Upon voluntary dissolution or liquidation of the registrant, the registrant
shall immediately notify all unexercised option holders of such voluntary
liquidation, and the option holders shall then have ten (10) days to exercise
any unexercised vested options held by them at that time. Upon the expiration of
such ten-days period, all remaining outstanding options will terminate
immediately.

Termination and Amendment. Unless sooner terminated, the Global Plan shall
terminate ten (10) years from November 25, 2004, the date upon which it was
adopted by the Board of Directors. The Board of Directors may at any time
terminate or suspend the Global Plan or make such modification or amendment as
it deems advisable; provided, however, that no amendment, alteration, suspension
or termination of the Global Plan shall impair the rights of any optionee,
unless mutually agreed otherwise by the optionee and the registrant. Termination
of the Global Plan prior to the termination date shall not affect the Board of
Director's ability to exercise the powers granted to it thereunder with respect
to options granted under the Global Plan prior to the date of such earlier
termination. The registrant shall obtain the approval of its shareholders for
amendment to the Global Plan if shareholders' approval is required under any
applicable law, or if shareholders' approval is required by any authority or by
any governmental agencies or national securities exchanges.

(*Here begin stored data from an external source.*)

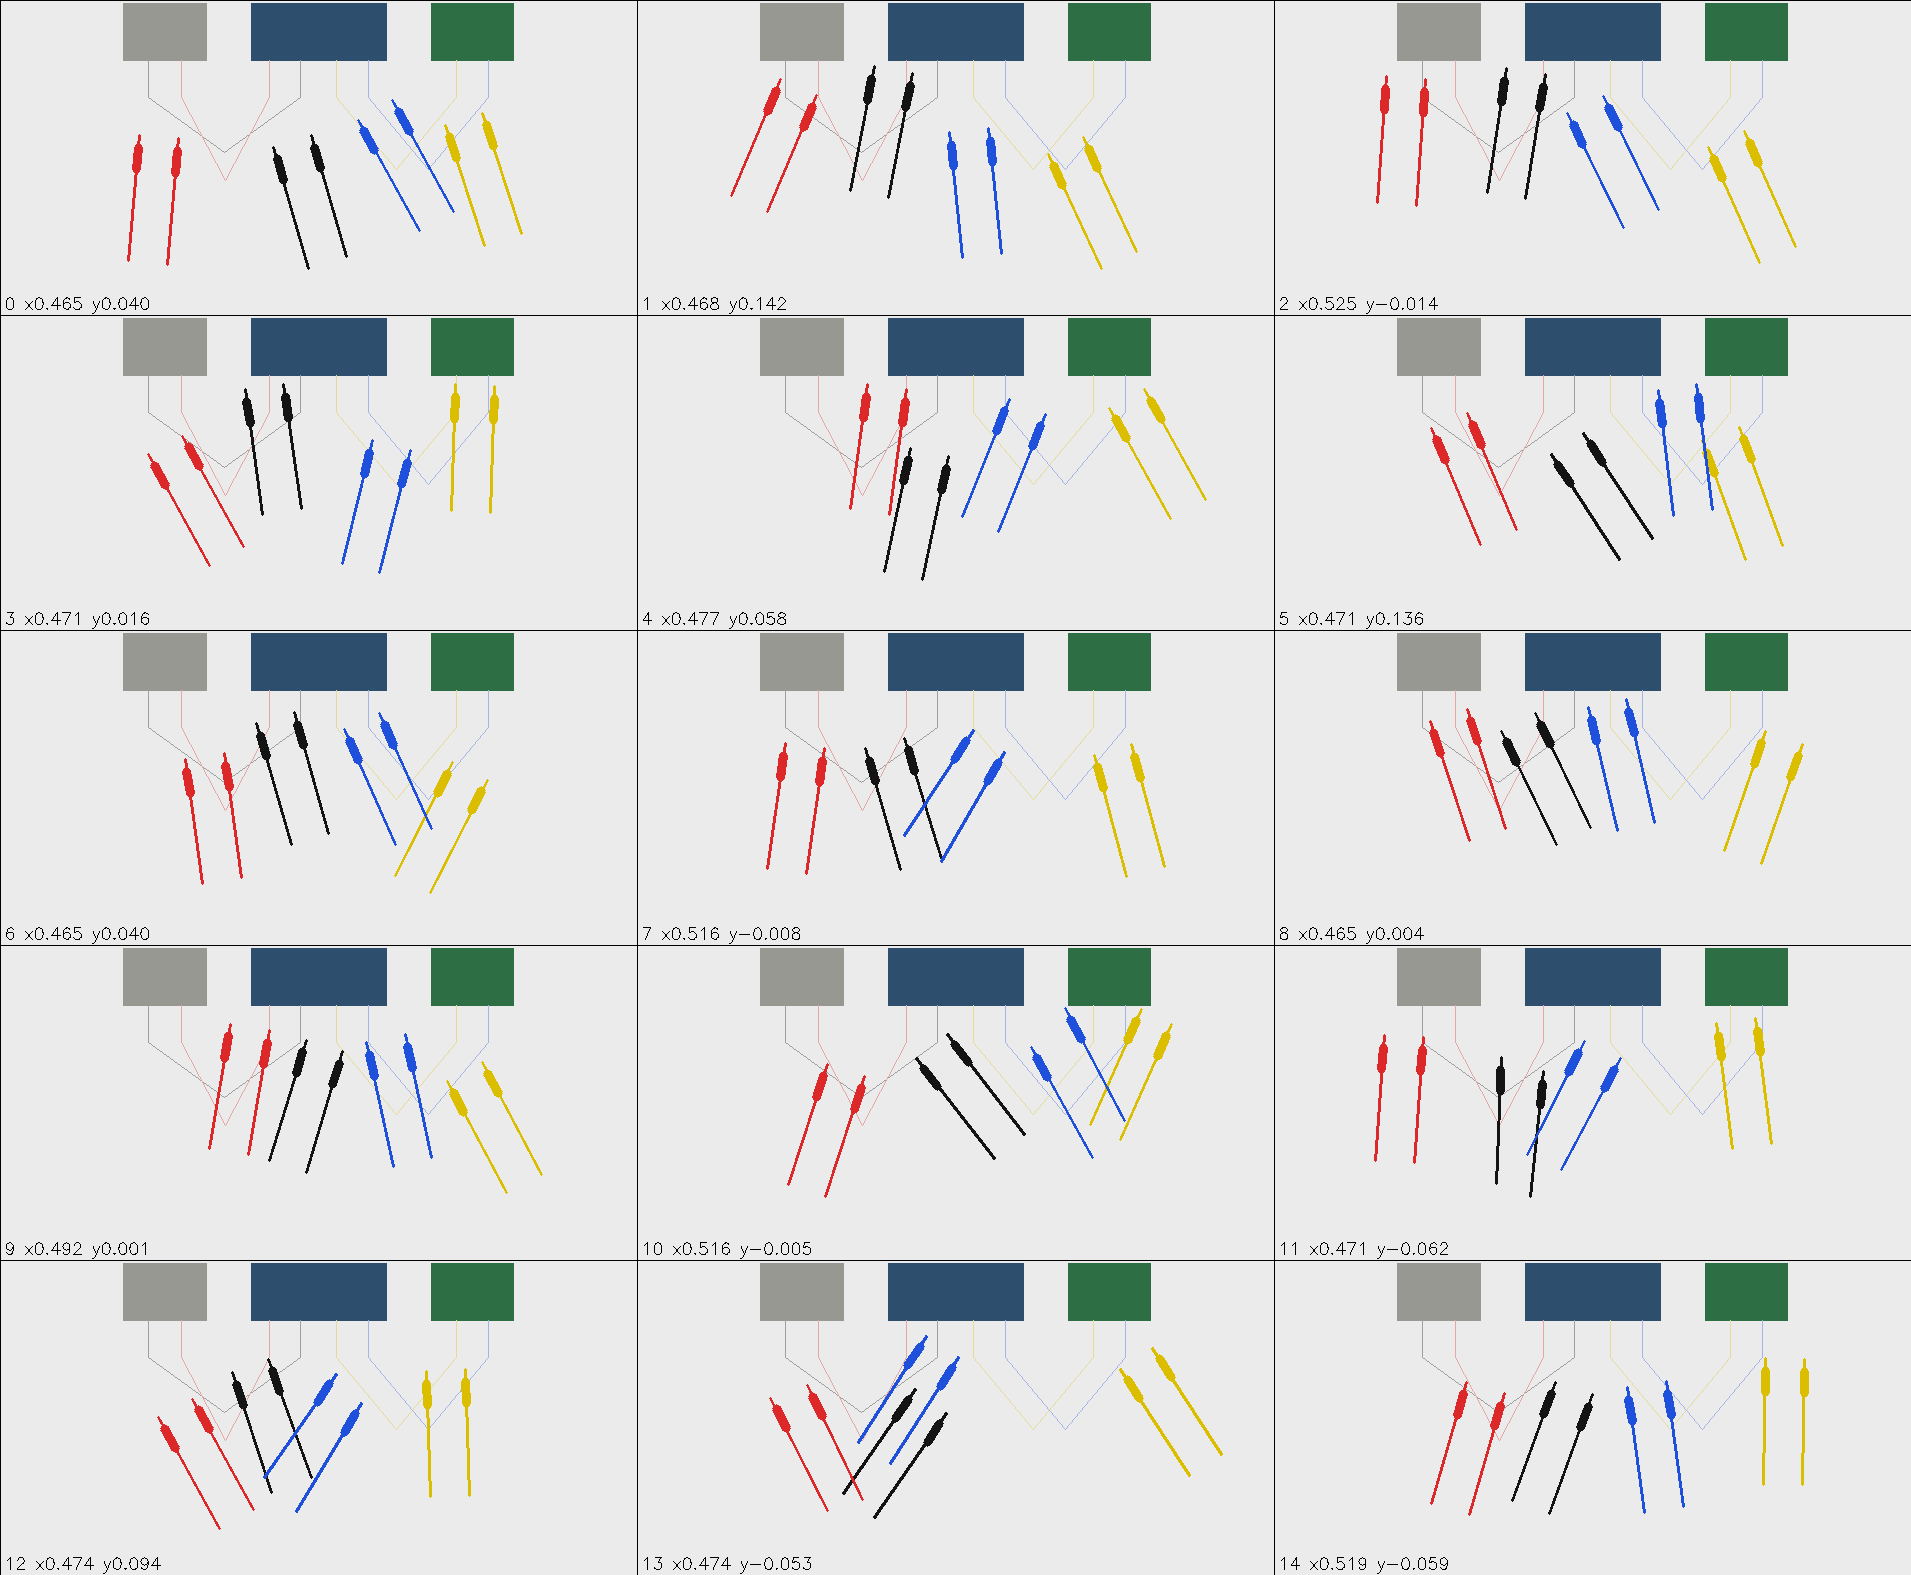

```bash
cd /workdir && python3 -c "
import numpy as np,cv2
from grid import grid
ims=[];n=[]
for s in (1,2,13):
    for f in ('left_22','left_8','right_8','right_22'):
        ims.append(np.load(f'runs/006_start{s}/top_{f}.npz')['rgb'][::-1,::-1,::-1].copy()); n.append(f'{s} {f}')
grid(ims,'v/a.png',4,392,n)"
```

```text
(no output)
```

Israeli Appendix and Tax Matters. Section 102 of the Israeli Income Tax
Ordinance (New Version), 1961, as amended (the "Section 102"; "Tax Ordinance",
respectively) shall apply to allocation of options and/or shares to employees,
including directors and office holders, but excluding controlling shareholders
(as defined in Section 32(9) of the Ordinance) (the "Employees"). Options
granted under the amended Section 102 may be classified as Approved 102 Option
to be held by a trustee for the benefit of the Employees for such period of time
as required by Section 102 or any regulations, rules or orders or procedures
promulgated thereunder (the "Trustee"; "Holding Period", respectively) or as
Unapproved 102 Option, without a trustee. The Trustee is an individual who is
appointed by the registrant and approved by the Israeli Tax Authorities. Under
the trustee track, the trustee may not release any shares allocated or issued
upon exercise of Approved 102 Options prior to the full payment of optionee's
tax liabilities arising from Approved 102 Options which were granted to him
and/or any shares allocated or issued upon exercise of such options. With
respect to any Approved 102 Option, an optionee shall not sell or release from
trust any share received upon the exercise of an Approved 102 Option and/or any
share received subsequently following any realization of rights, including bonus
shares, until the lapse of the Holding Period described above. If any such sale
or release shall occur during the Holding Period the sanctions under Section 102
shall apply and shall be borne by such optionee. Approved 102 Options may either
be classified as "ordinary income option" or "capital gains option". The
classification of the type of options as "ordinary income option" or "capital
gain option" depends on the election made by the registrant prior to the date of
grant, and obligates the registrant to grant such type of option to all of its
Employees for a period of one year following the year during which options were
first granted.



We have chosen to grant options to our Employees as Approved 102 Options under
the capital gain track. Such election was appropriately filed with the Israeli
tax authorities before the grant of an Approved 102 Option. Under such track,
the Employee will realize a capital gain upon the sale of shares received
following the exercise of such options or upon release of such shares from
trust, whichever is earlier.

U.S. Plan

U.S. Plan Administration. The administrator (our board or a committee of not
fewer than two non-employee directors who are independent) has full power to
select, from among the individuals eligible for awards, the individuals to whom
awards will be granted, to make any combination of awards to participants, and
to determine the specific terms and conditions of each award, subject to the
provisions of the U.S. Plan.

Eligibility and Limitations on Grants. Persons eligible to participate in the
U.S. Plan will be those current or prospective officers, employees, non-employee
directors and other key persons (including consultants) of the registrant and
its subsidiaries as selected from time to time by the administrator. An
indeterminate number of consultants and service providers of the registrant are
currently eligible to participate in the U.S. Plan. No more than 9,143,462
shares shall be issued in the form of incentive stock options.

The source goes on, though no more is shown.